It's known as the Fat Leonard case. Over the past nine years, more than two dozen naval officials have pleaded guilty to taking bribes to help Leonard Francis defraud the U.S. Navy. Now the trials are finally wrapping up. Steve Walsh of KPBS in San Diego has the story.

STEVE WALSH, BYLINE: It was a corruption scandal of epic proportions. Malaysian defense contractor Leonard Francis used U.S. Navy officers to steer ships to his ports in the Western Pacific, greasing the wheels with gifts, sex workers and lavish parties with scantily clad women. Vice Admiral Craig Fuller attended at least one party as a ship's captain. Senator Elizabeth Warren pressed him about it during a confirmation hearing in 2018.

(SOUNDBITE OF ARCHIVED RECORDING)

ELIZABETH WARREN: What do you say to women officers when they see that this is the kind of event you have attended?

CRAIG FULLER: Senator, I have always had the utmost respect for all service men and women.

WALSH: The Navy cleared Fuller and other officers of wrongdoing. Francis pleaded guilty in 2015 to defrauding the Navy of at least $35 million. Dan Grazier is with the Project On Government Oversight. He says hundreds of officers watched Francis, widely known as Fat Leonard for his size, lay out the red carpet.

DAN GRAZIER: It just became kind of the way business was done within the Seventh Fleet. You know, the longer it went on, the more people got involved in it and the more normalized that behavior became. And so we ended up with the massive scandal that we have.

WALSH: Among the Navy officials on Francis' payroll was an agent for the Navy's criminal service who pleaded guilty to taking bribes to keep Francis up to date on the Navy's own investigation. Still, Senator Warren's exchange is one of a handful of times the so-called Fat Leonard case has come up on Capitol Hill during the nearly decade-long probe. Again, Dan Grazier.

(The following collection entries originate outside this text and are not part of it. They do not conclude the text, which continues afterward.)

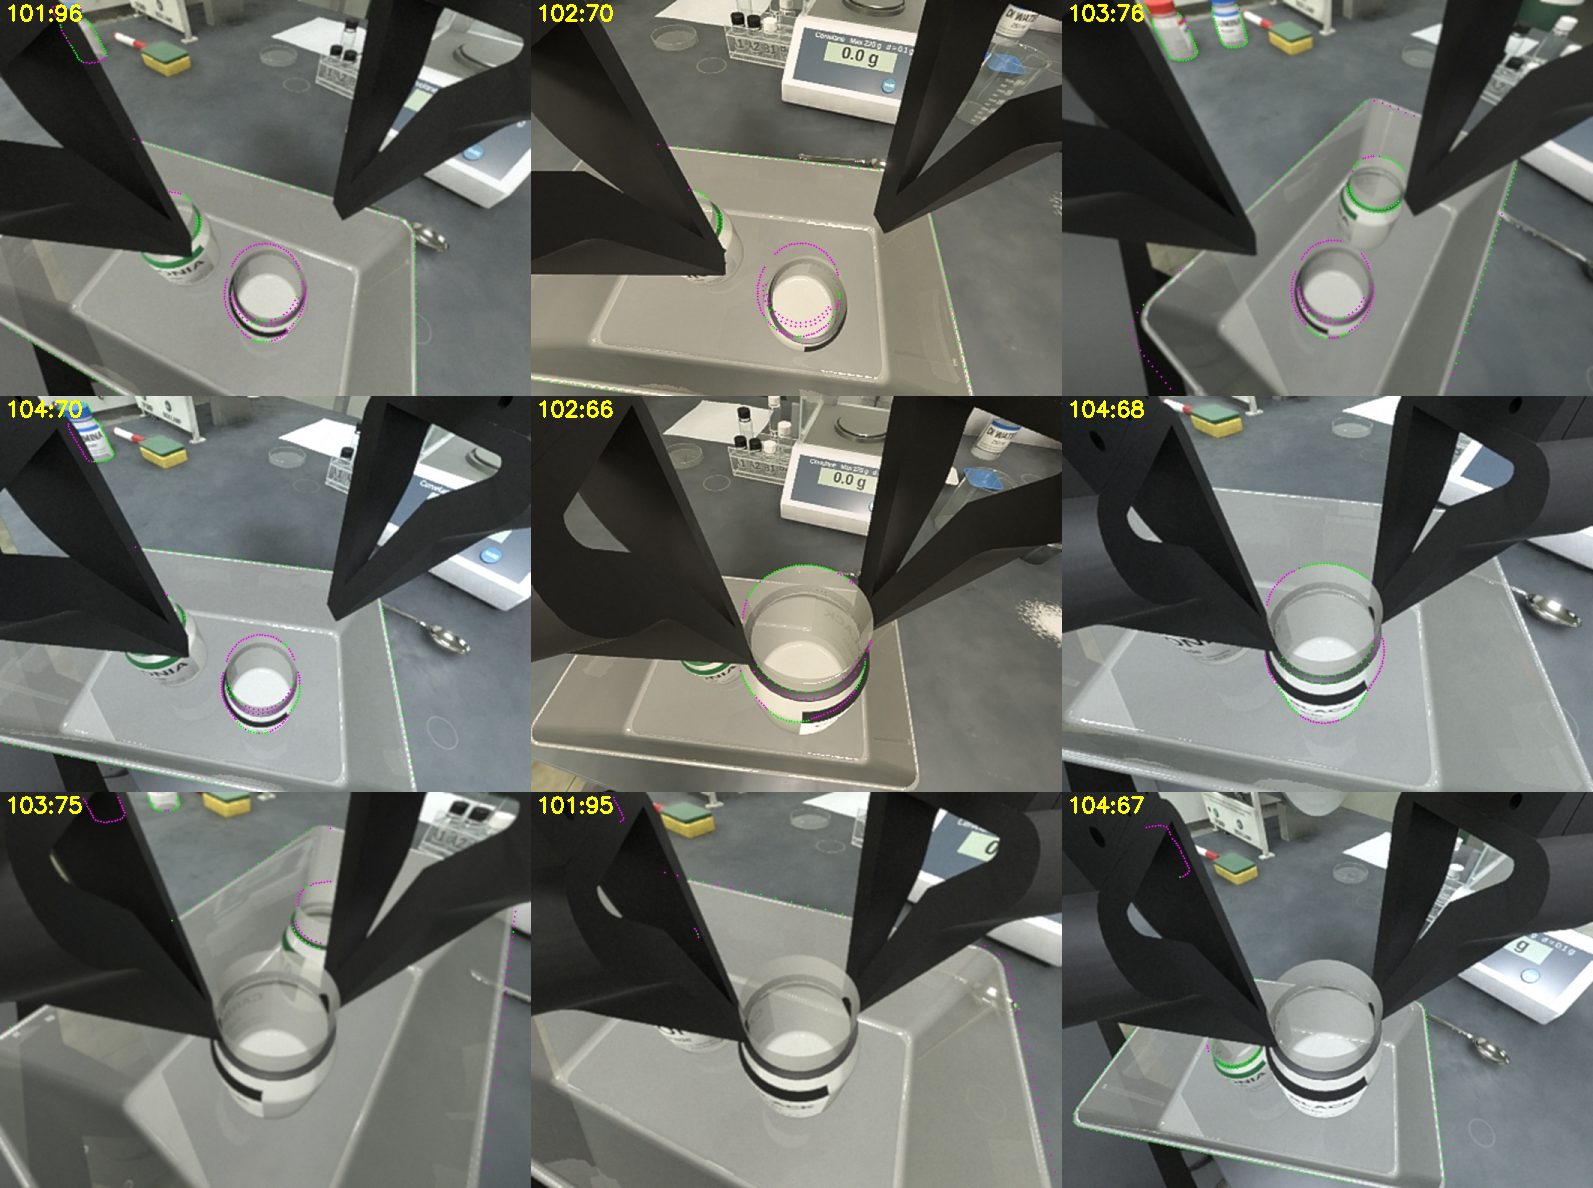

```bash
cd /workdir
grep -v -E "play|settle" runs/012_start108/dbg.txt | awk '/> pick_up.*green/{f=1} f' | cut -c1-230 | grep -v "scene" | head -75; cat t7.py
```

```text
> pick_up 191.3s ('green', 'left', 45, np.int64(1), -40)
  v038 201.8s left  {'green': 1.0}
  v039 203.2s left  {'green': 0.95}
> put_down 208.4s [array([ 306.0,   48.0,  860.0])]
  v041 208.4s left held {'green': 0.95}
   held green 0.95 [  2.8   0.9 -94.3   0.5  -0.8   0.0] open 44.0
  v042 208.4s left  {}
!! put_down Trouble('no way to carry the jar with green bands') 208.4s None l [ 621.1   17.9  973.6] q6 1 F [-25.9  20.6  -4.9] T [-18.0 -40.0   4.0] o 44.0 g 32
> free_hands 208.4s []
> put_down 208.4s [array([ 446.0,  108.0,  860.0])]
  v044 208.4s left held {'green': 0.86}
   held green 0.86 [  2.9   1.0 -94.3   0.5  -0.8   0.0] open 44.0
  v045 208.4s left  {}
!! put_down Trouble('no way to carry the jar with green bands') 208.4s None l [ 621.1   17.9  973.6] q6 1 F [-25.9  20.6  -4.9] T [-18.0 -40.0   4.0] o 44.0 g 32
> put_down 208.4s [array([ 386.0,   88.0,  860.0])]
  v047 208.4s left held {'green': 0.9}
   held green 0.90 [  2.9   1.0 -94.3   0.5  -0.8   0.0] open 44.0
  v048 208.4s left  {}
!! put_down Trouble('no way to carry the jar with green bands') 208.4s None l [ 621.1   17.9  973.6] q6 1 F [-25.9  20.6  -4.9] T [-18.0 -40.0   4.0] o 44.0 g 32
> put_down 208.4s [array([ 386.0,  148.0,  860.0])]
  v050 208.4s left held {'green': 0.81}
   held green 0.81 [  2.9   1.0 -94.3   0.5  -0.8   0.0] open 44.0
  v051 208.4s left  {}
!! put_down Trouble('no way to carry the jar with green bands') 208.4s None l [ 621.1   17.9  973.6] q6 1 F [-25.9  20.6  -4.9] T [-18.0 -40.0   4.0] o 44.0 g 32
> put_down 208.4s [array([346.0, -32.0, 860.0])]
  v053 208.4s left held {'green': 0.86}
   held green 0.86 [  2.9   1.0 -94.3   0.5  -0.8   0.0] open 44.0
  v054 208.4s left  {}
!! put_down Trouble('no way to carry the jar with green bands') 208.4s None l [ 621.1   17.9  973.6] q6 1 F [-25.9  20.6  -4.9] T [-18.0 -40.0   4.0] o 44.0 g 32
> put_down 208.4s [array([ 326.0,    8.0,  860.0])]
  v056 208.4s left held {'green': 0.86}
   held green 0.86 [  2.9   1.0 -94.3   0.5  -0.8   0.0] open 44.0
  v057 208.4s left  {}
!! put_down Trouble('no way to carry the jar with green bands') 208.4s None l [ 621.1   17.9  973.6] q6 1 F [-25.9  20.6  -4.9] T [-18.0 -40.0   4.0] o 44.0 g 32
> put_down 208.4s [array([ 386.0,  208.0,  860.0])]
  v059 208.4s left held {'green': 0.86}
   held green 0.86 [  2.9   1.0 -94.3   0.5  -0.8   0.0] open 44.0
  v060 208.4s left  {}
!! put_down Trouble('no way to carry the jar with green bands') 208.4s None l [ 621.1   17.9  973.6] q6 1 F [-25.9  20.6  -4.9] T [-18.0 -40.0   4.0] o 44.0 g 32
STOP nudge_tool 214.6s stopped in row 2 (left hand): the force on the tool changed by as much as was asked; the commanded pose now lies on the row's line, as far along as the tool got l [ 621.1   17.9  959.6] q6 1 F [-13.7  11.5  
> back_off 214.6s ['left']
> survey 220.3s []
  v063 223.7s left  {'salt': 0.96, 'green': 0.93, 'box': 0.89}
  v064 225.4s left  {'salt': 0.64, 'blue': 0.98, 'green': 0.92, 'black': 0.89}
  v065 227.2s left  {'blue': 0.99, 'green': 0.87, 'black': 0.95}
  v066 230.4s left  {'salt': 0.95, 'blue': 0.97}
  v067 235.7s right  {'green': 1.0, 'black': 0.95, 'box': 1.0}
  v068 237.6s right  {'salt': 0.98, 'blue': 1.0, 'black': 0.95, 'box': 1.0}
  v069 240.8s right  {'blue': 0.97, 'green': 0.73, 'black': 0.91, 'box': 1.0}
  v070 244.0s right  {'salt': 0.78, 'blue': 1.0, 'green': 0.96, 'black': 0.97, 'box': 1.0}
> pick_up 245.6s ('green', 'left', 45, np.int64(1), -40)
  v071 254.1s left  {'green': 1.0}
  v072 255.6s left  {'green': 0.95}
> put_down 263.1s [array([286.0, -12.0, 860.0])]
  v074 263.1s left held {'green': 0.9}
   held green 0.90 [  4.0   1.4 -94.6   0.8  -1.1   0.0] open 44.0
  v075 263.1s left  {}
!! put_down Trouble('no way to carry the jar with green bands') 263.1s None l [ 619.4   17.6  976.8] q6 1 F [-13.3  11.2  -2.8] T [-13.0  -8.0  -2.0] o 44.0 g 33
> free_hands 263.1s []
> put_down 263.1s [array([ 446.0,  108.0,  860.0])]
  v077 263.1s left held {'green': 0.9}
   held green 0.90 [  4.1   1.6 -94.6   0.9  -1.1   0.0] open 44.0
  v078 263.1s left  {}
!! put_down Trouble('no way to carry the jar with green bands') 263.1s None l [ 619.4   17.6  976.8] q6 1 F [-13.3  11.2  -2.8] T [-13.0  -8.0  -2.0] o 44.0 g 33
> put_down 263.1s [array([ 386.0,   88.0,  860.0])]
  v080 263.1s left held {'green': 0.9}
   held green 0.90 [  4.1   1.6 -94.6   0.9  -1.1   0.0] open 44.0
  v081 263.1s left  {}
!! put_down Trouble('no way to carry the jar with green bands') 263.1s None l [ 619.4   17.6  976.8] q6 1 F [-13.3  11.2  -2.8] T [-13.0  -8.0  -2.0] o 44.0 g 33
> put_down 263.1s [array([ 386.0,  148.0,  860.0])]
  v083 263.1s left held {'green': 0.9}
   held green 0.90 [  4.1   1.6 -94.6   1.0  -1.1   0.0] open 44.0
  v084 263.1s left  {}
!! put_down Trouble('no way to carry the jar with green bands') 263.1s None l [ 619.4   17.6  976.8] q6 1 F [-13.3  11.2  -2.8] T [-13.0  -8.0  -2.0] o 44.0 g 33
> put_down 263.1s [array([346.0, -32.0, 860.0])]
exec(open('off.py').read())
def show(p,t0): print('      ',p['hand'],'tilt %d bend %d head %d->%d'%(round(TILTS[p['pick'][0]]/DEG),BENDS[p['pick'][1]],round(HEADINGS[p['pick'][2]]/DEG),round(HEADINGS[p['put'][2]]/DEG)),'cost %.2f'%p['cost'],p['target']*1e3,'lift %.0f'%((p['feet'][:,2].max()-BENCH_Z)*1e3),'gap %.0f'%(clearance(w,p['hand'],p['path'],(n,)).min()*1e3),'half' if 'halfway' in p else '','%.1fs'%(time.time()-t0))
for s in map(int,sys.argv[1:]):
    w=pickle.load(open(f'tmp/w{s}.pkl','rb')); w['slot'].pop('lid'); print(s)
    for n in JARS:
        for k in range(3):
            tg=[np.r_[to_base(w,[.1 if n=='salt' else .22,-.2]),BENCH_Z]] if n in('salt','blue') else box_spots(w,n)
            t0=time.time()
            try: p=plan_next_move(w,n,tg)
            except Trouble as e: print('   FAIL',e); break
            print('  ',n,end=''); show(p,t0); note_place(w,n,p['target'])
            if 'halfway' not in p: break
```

GRAZIER: It's shocking how little people, even today in Washington, really even know about Fat Leonard. It rarely makes the news here.

WALSH: Once the scandal broke, the Navy took away some of the authority officers have to decide which ports to use. Though the Navy tightened up the paperwork, it hasn't taken a hard look at the underlying culture which allowed officers to condone the party atmosphere. Pauline Shanks Kaurin teaches ethics at the Naval War College.

PAULINE SHANKS KAURIN: It's not something, at least in my circles, that the Navy is talking a lot about. And so I'm not sure that we've learned the lessons or have thought about what this means for Navy culture.

WALSH: Francis was arrested in San Diego in 2013, but Pauline Shanks Kaurin says the War College still hasn't incorporated a case study about the massive bribery scandal into its ethics curriculum.

SHANKS KAURIN: One senior leader said to me, listen. Like, I know people who were involved and I've heard from other senior leaders things like, well, I had a friend, a good friend whose career was ruined because of this. And people don't want to talk about it.

WALSH: When students talk about it in class, they talk about different spanks for different ranks, the notion that higher ranking officers were treated differently. Ron Carr, a retired Navy captain, says the case casts a long shadow over everyone who served in the Pacific during the 2000s and early 2010s. Carr was a logistics officer on board the flagship at the center of the indictments.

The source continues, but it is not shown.